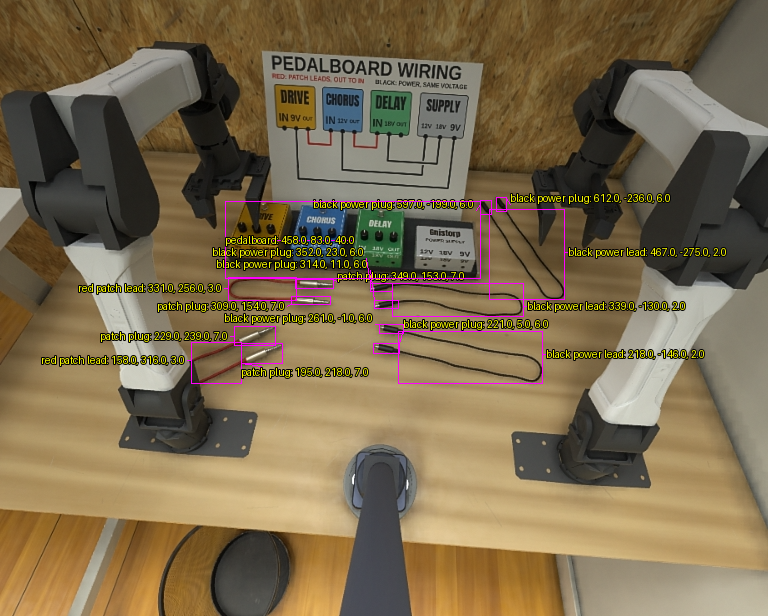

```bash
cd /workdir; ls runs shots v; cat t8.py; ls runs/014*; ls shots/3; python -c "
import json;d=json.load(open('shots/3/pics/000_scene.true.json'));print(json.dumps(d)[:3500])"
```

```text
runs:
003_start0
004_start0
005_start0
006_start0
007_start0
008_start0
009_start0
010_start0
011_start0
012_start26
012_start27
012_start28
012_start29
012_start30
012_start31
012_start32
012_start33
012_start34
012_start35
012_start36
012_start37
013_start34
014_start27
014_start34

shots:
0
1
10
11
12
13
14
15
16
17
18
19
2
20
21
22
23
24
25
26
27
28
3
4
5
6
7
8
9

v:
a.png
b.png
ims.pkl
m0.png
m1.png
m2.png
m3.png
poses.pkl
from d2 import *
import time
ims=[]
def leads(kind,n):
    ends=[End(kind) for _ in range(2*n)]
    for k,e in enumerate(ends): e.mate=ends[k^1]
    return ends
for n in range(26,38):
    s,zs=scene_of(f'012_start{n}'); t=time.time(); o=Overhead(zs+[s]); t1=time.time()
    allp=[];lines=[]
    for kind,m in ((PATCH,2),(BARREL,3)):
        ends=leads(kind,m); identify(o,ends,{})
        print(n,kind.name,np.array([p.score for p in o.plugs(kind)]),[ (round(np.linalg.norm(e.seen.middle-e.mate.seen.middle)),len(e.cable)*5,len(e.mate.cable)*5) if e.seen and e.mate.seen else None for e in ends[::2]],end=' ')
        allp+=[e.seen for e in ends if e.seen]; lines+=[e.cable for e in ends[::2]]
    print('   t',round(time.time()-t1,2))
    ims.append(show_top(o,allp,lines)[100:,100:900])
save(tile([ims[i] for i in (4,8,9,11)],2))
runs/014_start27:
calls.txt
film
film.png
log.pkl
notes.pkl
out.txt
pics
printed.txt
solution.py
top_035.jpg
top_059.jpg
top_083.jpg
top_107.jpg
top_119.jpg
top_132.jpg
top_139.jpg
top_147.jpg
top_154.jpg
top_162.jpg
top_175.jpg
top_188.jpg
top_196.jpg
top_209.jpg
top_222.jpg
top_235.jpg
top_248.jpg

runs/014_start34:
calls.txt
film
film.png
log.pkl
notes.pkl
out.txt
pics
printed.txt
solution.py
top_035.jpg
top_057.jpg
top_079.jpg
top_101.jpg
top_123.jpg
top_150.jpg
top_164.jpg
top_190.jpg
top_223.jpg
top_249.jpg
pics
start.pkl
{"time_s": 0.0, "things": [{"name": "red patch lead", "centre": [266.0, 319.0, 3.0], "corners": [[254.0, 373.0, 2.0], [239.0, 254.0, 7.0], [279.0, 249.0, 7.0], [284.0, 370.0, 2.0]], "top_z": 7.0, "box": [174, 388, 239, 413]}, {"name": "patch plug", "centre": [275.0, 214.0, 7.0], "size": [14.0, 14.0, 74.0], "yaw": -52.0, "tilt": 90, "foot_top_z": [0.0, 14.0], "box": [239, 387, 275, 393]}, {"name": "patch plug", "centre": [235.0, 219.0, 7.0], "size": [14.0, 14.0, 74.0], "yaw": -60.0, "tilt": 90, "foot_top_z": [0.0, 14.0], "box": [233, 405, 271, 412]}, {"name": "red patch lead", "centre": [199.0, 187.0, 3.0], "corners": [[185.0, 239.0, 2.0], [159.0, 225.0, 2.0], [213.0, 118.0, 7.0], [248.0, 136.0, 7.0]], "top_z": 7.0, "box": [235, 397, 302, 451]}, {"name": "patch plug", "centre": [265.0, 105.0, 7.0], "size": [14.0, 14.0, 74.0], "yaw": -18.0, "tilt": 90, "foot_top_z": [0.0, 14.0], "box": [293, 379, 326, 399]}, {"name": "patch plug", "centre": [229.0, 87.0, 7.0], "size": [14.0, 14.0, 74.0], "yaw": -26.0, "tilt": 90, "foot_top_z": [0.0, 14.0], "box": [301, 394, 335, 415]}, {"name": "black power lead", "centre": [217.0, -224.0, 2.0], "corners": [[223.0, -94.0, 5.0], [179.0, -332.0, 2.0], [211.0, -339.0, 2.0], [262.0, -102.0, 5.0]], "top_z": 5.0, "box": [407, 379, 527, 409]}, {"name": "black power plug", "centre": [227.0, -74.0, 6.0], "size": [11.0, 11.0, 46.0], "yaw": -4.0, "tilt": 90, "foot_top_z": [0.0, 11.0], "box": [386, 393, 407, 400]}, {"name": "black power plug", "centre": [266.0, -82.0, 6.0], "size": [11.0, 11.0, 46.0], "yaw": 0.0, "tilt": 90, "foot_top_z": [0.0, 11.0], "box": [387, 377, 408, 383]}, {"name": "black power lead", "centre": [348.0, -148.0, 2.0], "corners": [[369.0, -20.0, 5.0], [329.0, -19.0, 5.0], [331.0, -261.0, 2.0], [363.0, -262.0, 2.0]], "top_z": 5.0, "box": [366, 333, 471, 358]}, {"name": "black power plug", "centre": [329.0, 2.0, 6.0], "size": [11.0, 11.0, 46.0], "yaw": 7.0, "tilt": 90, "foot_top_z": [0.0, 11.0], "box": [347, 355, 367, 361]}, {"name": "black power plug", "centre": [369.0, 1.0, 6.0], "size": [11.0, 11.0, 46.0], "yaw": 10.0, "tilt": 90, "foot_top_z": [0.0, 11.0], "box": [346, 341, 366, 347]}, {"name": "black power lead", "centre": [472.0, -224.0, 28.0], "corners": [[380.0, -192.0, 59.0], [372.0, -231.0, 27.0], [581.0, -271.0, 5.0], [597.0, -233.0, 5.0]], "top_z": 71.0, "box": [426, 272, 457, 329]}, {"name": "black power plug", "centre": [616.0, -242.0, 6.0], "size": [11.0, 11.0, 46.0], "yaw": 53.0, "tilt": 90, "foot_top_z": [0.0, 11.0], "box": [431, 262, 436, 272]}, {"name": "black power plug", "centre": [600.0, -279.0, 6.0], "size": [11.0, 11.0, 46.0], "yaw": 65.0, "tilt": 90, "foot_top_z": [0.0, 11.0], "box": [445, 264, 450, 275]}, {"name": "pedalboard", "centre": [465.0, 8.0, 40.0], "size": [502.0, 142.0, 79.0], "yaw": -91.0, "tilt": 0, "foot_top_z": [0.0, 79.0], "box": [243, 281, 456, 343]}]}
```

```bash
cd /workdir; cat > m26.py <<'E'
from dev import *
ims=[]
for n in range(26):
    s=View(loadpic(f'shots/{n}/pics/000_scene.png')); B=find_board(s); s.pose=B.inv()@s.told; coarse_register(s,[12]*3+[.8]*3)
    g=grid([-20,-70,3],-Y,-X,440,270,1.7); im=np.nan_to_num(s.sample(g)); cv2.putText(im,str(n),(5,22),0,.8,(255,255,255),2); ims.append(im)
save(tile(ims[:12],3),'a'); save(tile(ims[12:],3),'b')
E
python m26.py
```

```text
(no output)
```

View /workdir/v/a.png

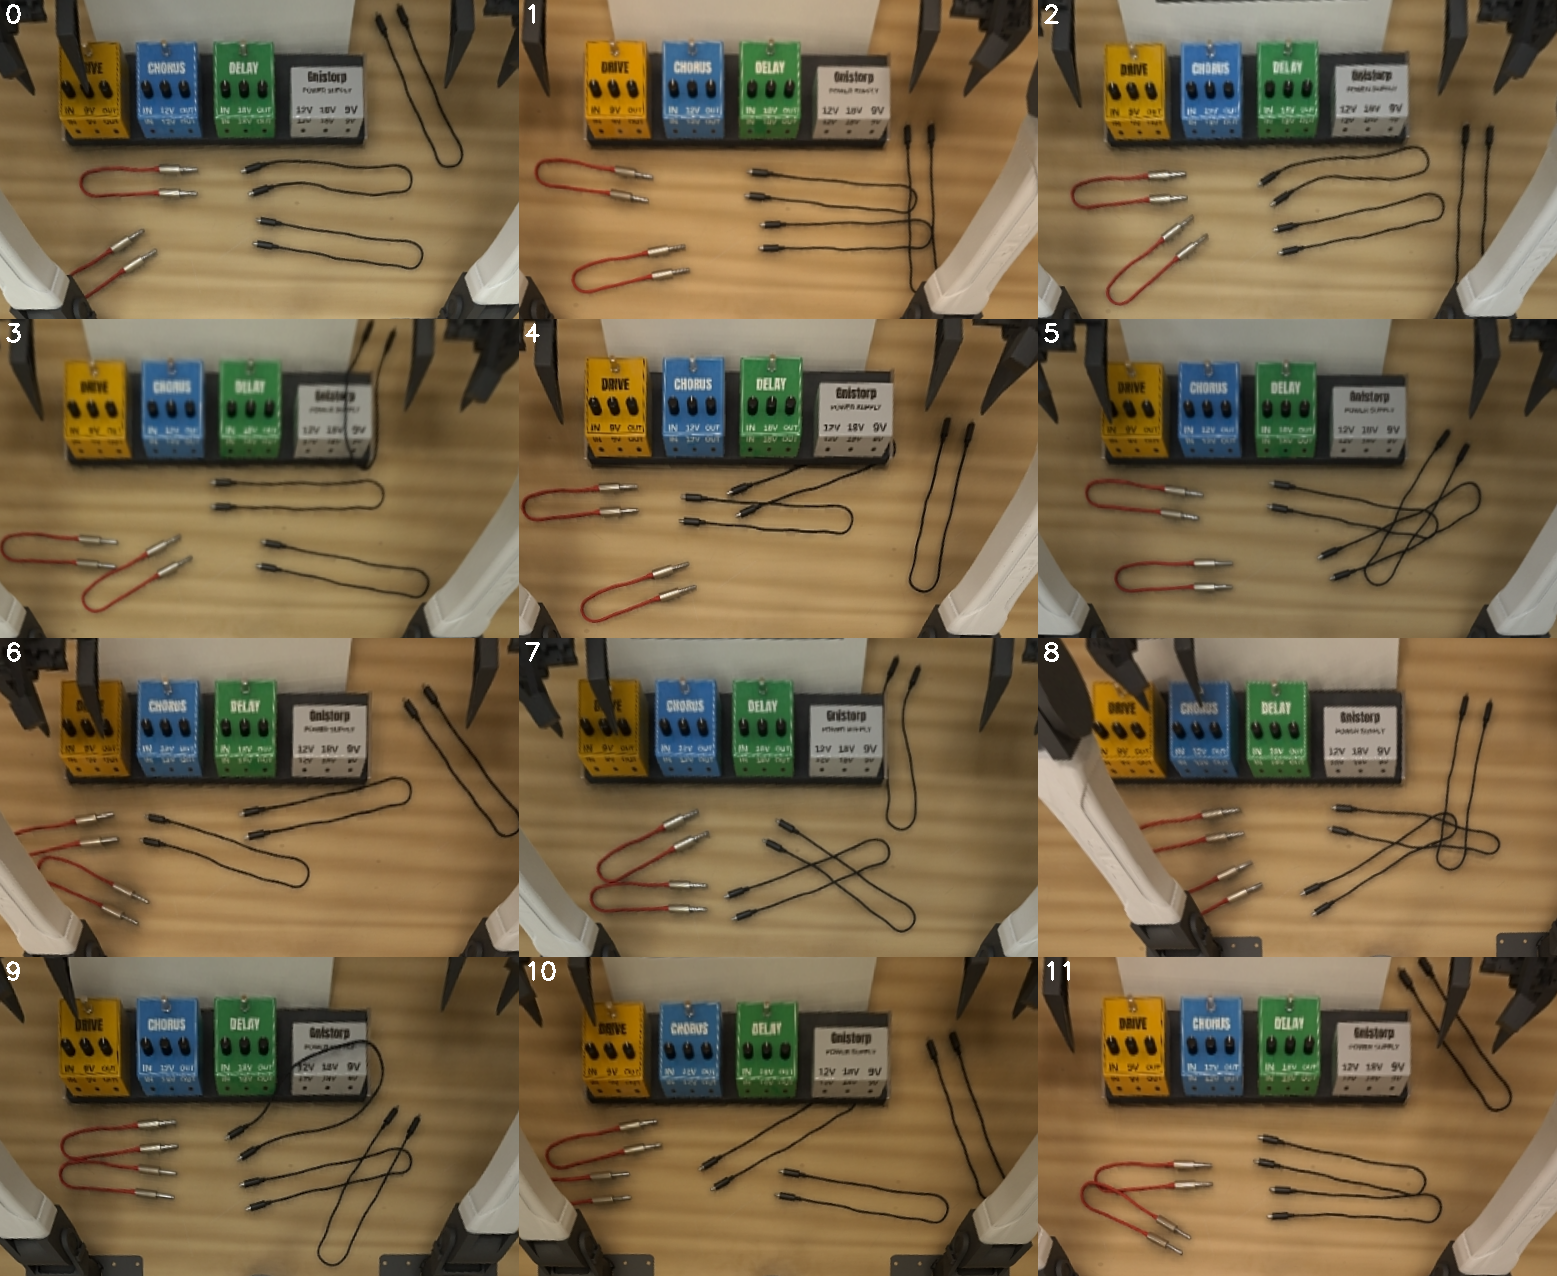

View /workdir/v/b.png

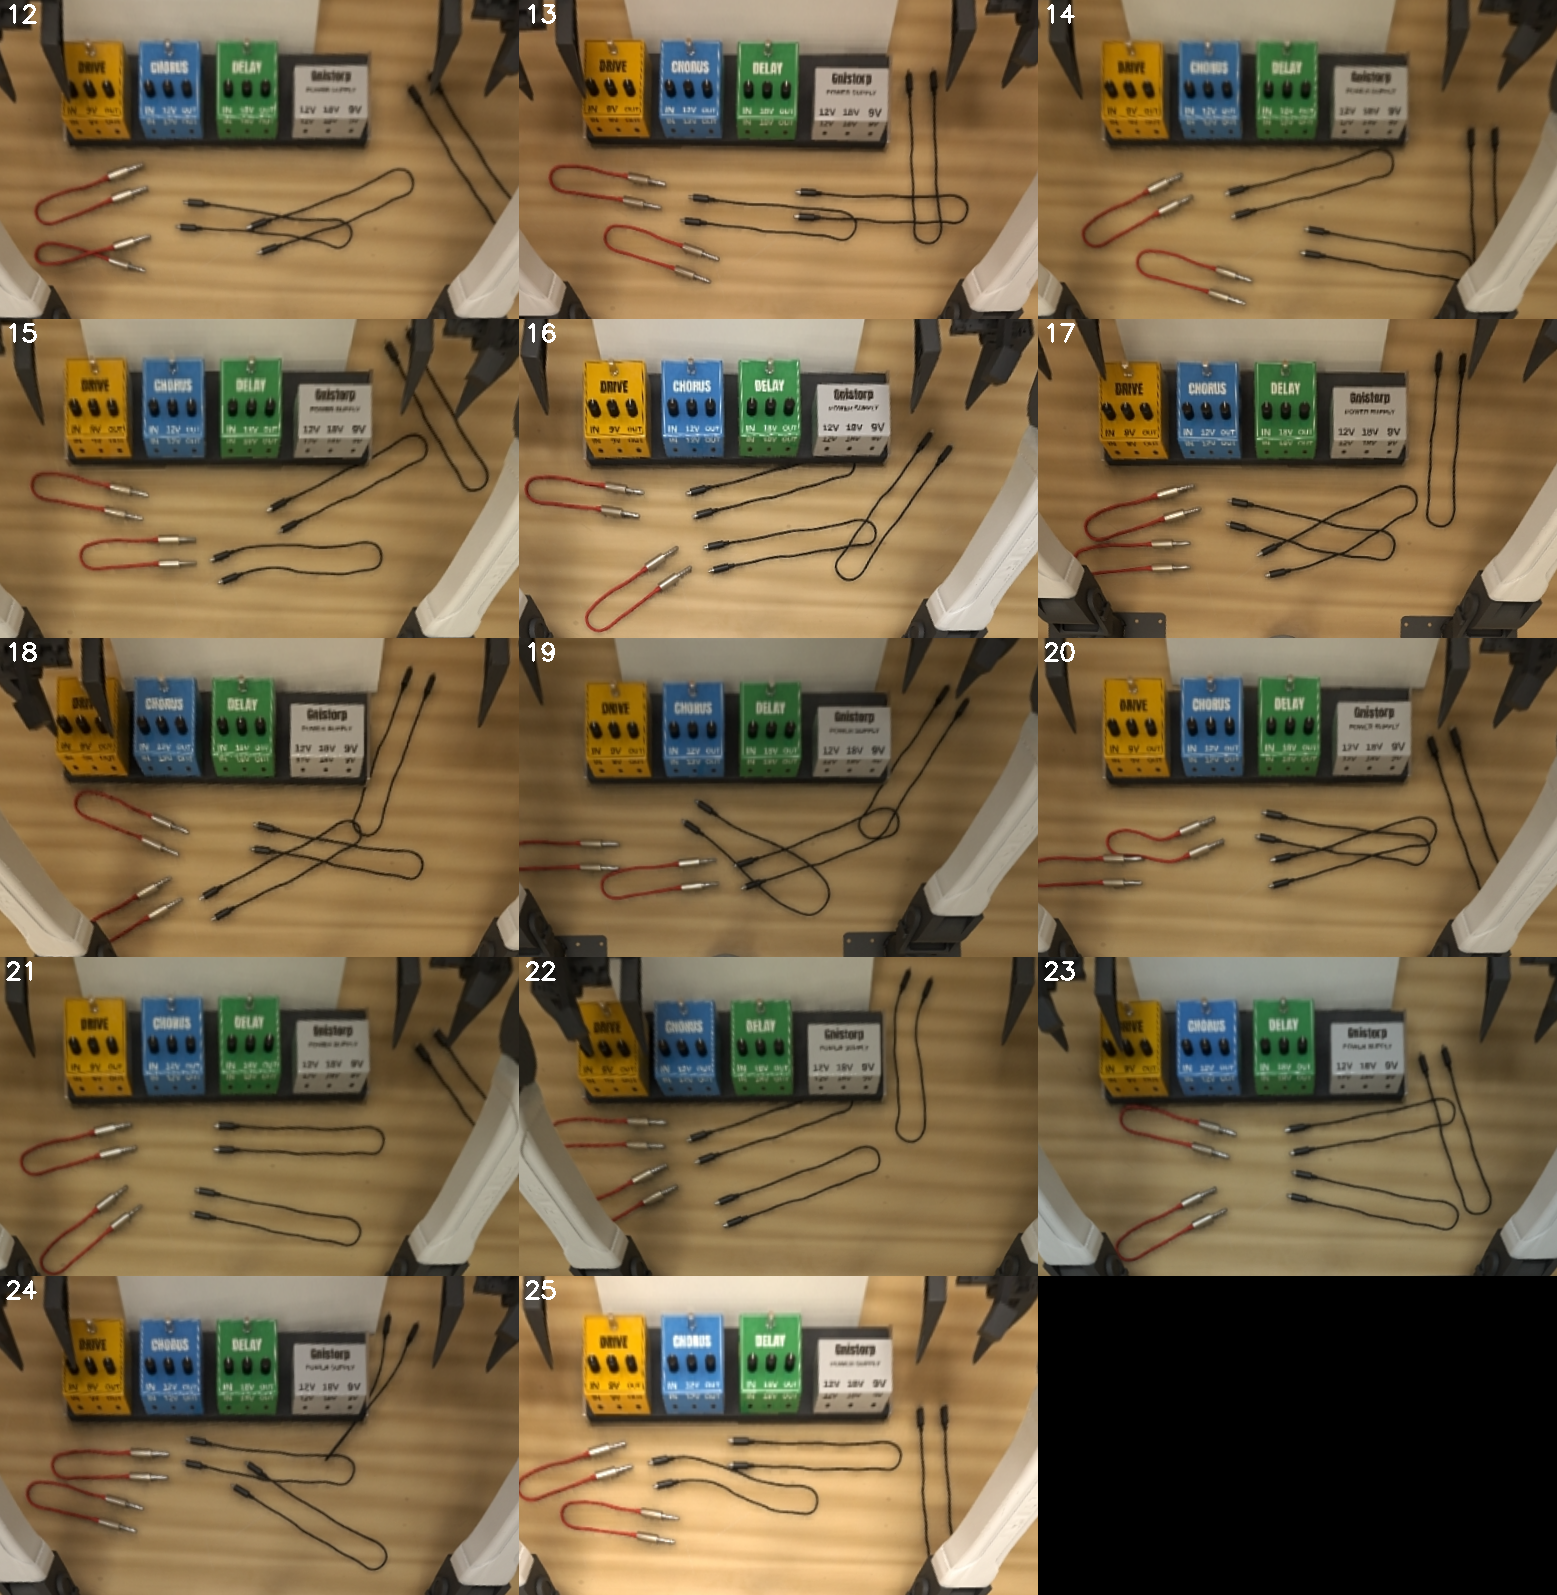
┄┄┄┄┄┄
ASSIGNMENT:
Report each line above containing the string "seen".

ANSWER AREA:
        print(n,kind.name,np.array([p.score for p in o.plugs(kind)]),[ (round(np.linalg.norm(e.seen.middle-e.mate.seen.middle)),len(e.cable)*5,len(e.mate.cable)*5) if e.seen and e.mate.seen else None for e in ends[::2]],end=' ')
        allp+=[e.seen for e in ends if e.seen]; lines+=[e.cable for e in ends[::2]]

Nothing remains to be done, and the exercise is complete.